The derivative as a linear transform I'm having trouble wrapping my head around thinking about the derivative as a linear transform.
Here is an example I came up with to try and understand it better.
Let $f: \mathbb{R}^2 \to \mathbb{R}^3$ be defined by $f(x,y) = (x+y,xy,x^2-y^2)$
Then the derivative of $f$ at $\vec{x_0} = \left[\matrix{
   x_0 \cr
   y_0 \cr
}\right]$ is given by: $f'_\vec{x_0} = \left[\begin{array}{*{20}{c}}
{1}&{1}\\
{y_0}&{x_0}\\
{2x_0}&{-2y_0}\\
\end{array}\right]
$ 
This means that $f'_\vec{x_0}$ is the linear transformation that takes a vector $\vec{v} \in \mathbb{R}^2$ and sends it to $f'_\vec{x_0}\vec{v} \in \mathbb{R}^3$. 
Here are my questions:
How do I interpret the derivative in higher dimensions? In one dimension we can think of the derivative as the slope of a tangent line. Is there a similar notion for higher dimensions? I'm looking at the above matrix and trying to attach some meaning to it, but I can't come up with anything.
What does  $f'_\vec{x_0}\vec{v}$ represent? Is it just the derivative of $f$ at $\vec{x_0}$ in the direction of $\vec{v}$? Do the components of this vector represent how fast $f$ is changing along each axis?
 A: The derivative (if exists) is the best local linear approximation in the following sense
$$f(x_0+h)=f(x_0)+f'(x_0)(h)+o(h),$$
or equivalently,
$$\lim_{h\to 0}\frac{f(x_0+h)-(f(x_0)+f'(x_0)(h))}{\|h\|}=0.$$
I.e. $f(x_0+h)-(f(x_0)+f'(x_0)(h))$ (function - approximation) is very small. So small that even divided by another small thing $\to 0$.
A: Are you familiar with the concept of a curve?
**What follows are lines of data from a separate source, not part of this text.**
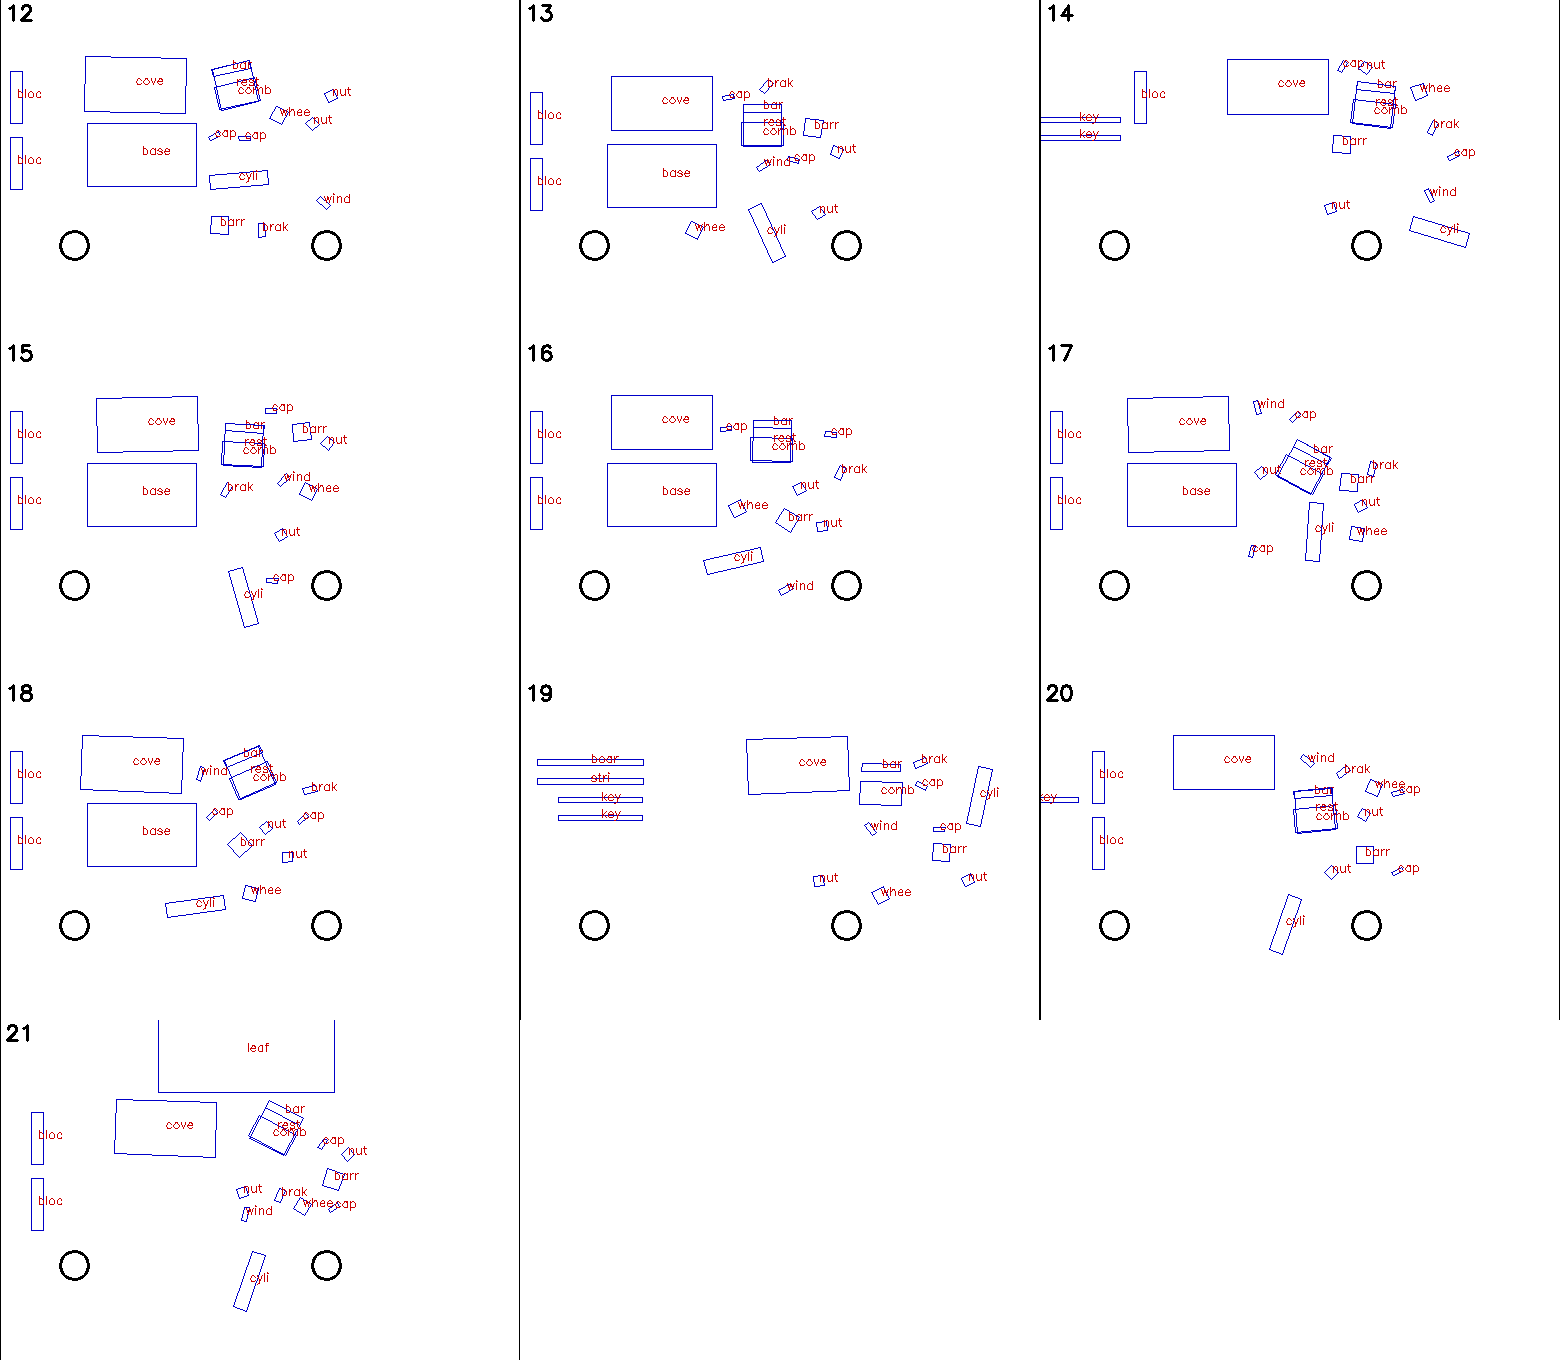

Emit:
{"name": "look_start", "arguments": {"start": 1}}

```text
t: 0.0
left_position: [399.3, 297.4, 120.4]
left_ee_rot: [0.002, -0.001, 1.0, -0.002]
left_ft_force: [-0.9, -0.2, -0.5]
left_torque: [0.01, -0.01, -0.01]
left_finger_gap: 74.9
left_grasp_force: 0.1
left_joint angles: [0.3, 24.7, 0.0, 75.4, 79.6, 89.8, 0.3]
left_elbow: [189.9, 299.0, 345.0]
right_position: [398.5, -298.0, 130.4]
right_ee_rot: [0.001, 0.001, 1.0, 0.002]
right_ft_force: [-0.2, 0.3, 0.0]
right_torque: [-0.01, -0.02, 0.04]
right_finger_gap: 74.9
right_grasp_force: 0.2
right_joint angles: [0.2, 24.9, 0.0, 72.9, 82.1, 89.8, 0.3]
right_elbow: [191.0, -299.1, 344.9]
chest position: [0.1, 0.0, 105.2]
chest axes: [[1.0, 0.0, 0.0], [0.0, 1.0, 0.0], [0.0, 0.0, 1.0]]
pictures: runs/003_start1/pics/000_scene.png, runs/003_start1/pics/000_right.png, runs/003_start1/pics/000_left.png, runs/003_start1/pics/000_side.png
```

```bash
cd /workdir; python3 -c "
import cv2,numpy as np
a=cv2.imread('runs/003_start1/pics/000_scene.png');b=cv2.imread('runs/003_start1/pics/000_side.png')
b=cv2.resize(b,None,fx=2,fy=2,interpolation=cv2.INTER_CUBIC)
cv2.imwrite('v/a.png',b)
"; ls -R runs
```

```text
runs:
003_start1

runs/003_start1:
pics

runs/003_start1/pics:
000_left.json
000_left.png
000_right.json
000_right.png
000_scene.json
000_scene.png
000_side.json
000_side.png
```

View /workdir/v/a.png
A curve is a function $g:\mathbb R \rightarrow \mathbb R^3, t \mapsto g(t)$. As the parameter $t$ runs through $\mathbb R$, the points $g(t)$ run through the points of the curve in $\mathbb R^3$. With this concept, you can describe all kinds of curves - lines, circles, spirals, etc.
Using the visualization described above (as $t$ runs continuously from $-\infty$ to $+\infty$, $g(t)$ traces out the curve in 3-space), it's "intuitively clear" :-) that $g'(t_0)$ is the tangent vector at the curve in the point $g(t_0)$.
We can do the same thing with your map $f$. If $f$ is well behaved, then $M := f(\mathbb R^2) \subseteq \mathbb R^3$ is kind of a surface in space, like a sphere, or a piece thereof. If we fix an $x \in \mathbb R^2$ and a $v \in \mathbb R^2$, then the function $g:\mathbb R \rightarrow \mathbb R^3, t \mapsto f(x + tv)$ is a curve in 3-space, and by construction, this curve runs entirely inside $M$.
Now, using the chain rule, we find $g'(t) = f'(x+tv)v$, and in particular $g'(0) = f'(x)v$. So we see that $f'(x)v$ is the tangent of a curve on $M$ through $f(x) \in M$. All those curves form the tangent plane at $M$ in $f(x)$. More specifically, we can write this tangent plane as $P := f(x) + f'(x)\mathbb R^2 \subseteq \mathbb R^3$. Please convince yourself that the set $P$ is an affine plane in 3-space.
So, in some sense, $f'(x)$ is the slope of the tangent plane at $M$ through the point $f(x)$. With some more analytical machinery, it's possible to formalize this analogy to the one-dimensional case much better.
Another instructive example is $h:\mathbb R^2 \rightarrow \mathbb R^3, (u,v) \mapsto (u, v, \sin(u) + \cos(v))$.